So I guess we'll be riding the disorient express. Now that we're starting this Shackleton thing we’ll have to learn the ropes so we can go ahead and hang ourselves with them.

Tomorrow we begin.

Vocabulary word of the day. Пожалуйста. Pazhalesta. You’re welcome.


Day 5, Monday 30/12/19 19:29:00. UTC 30/12/19 14:29:00
Location: 59.93641 30.33099
St. Petersburg, Russian Federation

Today is the beginning of my actual tour. I can stop playing around now. After another stunning European style breakfast, we met in the hotel lobby. We were given our agenda for the day at last night's reception, so we knew what to expect and what was expected of us. Show up, basically. We got our receivers so we could at least still hear Elena, our guide, even if we had somehow gotten ourselves lost in some cratered ruin somewhere. Yes, Elena. She was the one who came to pick me up at the airport.

"Didn't we have more people?" I heard Elena's voice in my ear say.
"I don't know." Her assistant, Charlotte, muffled back. "Don't you think we have enough as it is?"
"Elena! I'm here. Where are you!?" I shouted at the earpiece.
"I could have sworn we had someone else with us..."
"ELENA!"
"Maybe. But it's lunchtime and I'm dying for some borsch right about now."
"HEY! I want some borsch."
"Good point. Let's go. I'm sure he'll show up somewhere... Eventually..."
"EE-LANE-AH!!! Right. She can't hear me. Definitely a drawback."

St. Petersburg was founded on May 27, 1703 by Peter the Great. It's named after Peter, the First Pope guy not Peter, the Great guy. That area had been conquered by Sweden and Peter wanted it back. It seems great powers are always squabbling over small, but strategic, borderlands.  So he took it and built a fort on one of its islands, St. Petersburg is actually built on several islands.

Peter the Great did a lot of other great things. He introduced European culture and styles to a backwards Russia. He instituted the Russian Navy. He sent bright young nobles to European universities to learn science and art and bring it back to Russia. He set in motion the inertia which became the Russian Empire. Great, indeed.

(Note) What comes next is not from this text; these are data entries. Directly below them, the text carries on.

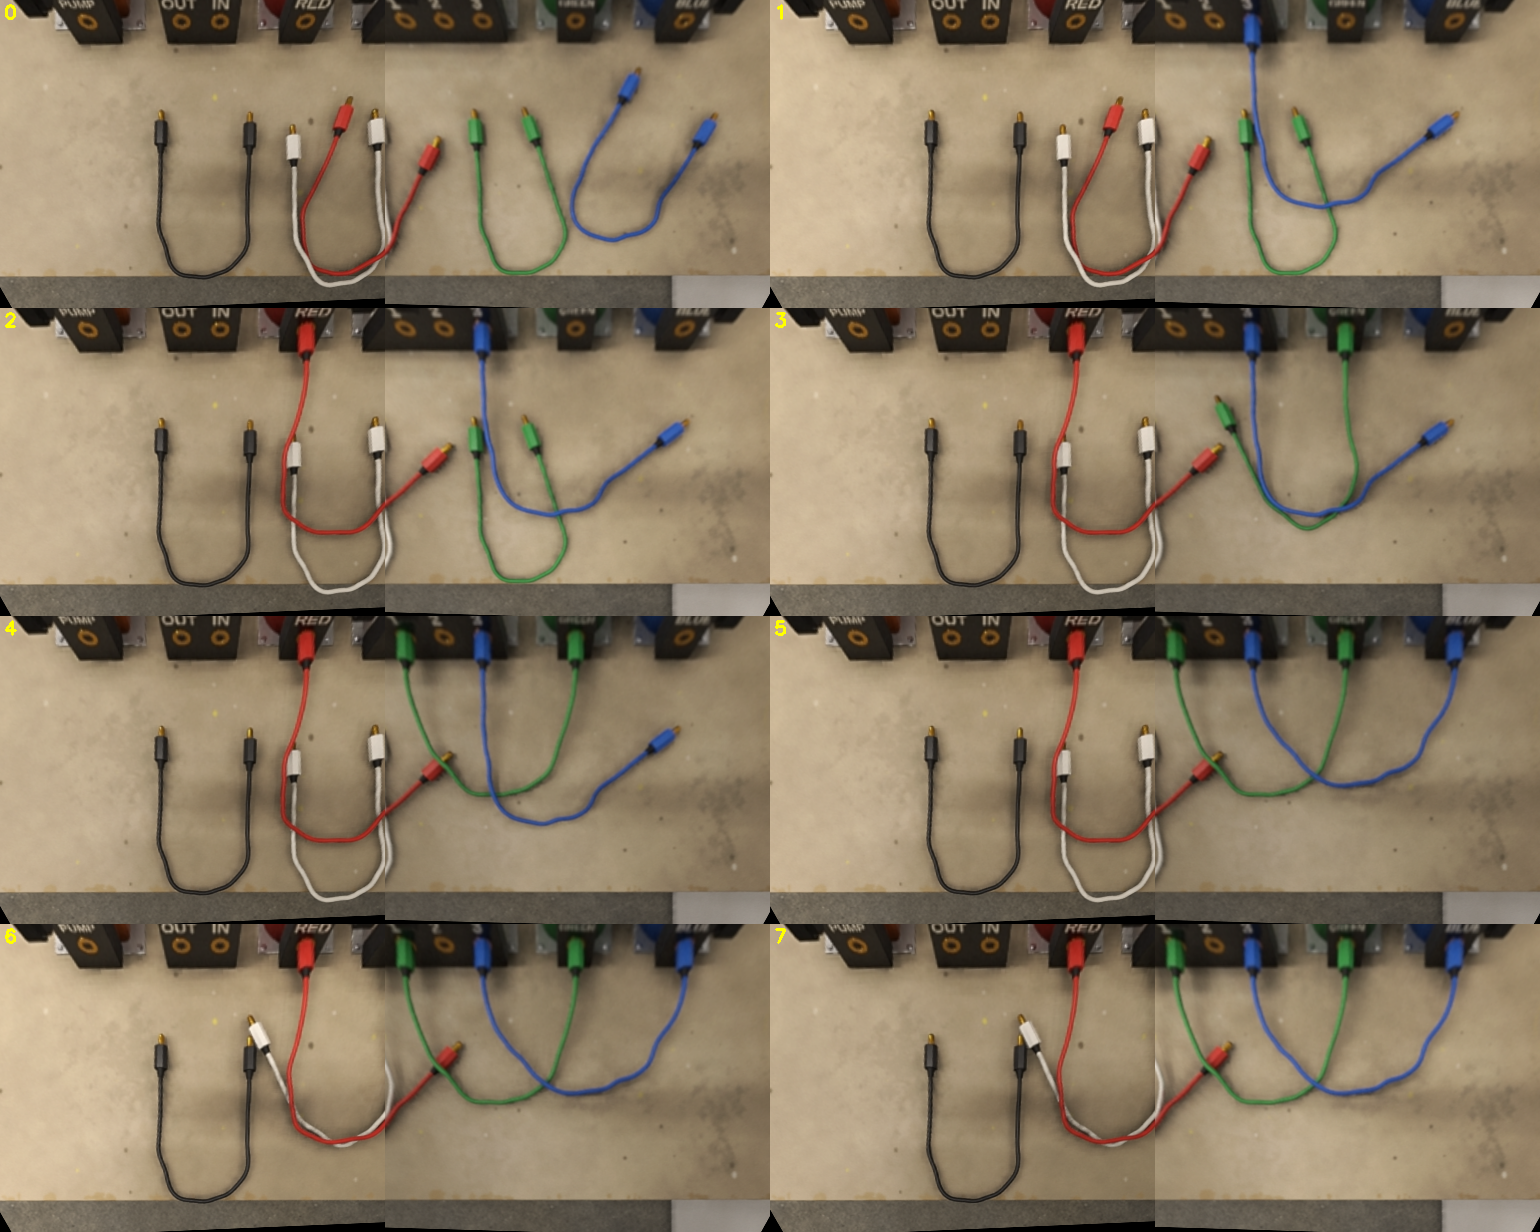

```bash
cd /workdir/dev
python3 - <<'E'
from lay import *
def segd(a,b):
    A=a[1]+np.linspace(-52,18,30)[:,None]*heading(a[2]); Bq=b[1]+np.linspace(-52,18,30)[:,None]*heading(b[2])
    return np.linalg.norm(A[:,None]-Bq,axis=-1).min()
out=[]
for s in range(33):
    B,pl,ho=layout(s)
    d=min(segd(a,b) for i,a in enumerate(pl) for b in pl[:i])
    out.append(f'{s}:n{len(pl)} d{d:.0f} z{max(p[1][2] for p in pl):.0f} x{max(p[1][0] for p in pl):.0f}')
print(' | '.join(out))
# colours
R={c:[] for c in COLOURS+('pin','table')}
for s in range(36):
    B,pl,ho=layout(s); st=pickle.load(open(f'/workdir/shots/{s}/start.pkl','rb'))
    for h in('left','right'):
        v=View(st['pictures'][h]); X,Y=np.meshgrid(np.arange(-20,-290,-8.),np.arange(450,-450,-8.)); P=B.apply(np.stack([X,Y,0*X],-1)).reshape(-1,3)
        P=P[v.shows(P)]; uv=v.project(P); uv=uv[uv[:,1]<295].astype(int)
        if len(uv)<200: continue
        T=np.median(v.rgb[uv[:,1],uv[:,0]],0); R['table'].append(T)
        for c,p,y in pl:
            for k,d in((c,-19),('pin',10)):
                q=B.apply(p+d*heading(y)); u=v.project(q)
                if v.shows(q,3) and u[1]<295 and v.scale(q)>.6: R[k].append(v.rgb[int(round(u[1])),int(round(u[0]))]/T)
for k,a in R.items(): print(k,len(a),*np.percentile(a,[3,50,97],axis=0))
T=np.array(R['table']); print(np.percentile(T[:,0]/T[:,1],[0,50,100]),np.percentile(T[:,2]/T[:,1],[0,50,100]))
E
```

Through all this, and considering how interdependent Russia and Europe became, Russia was and is still considered backwards and inferior by Europe. I wonder how much longer before they give up on the west entirely?

We headed for the village of Pushkin south of St. Petersburg. On the way Elena pointed out the sites and recounted the history. There are 2000 palaces and mansions in St. Petersburg. What, are they disposable? Or do they really have that much nobility? And with that much nobility and aristocracy hanging around was the hemophilia really necessary?

Here on the left is a hospital. Pushkin set his novel, The Queen of Spades, here. They certainly love their Pushkin. It was the only novel set in a mental hospital. Hell, my whole life's been set in one of those. And here's where he died in a dual at age 36. Someone had insulted his wife.

Eep!

Pushkin was a poet and a literary type and the other was a military man with a lot of experience shooting at things and people. Couldn't he just have left a flaming bag of poop on his doorstep? I suppose not.

Why do the good die young and the ones who kill the good keep on living?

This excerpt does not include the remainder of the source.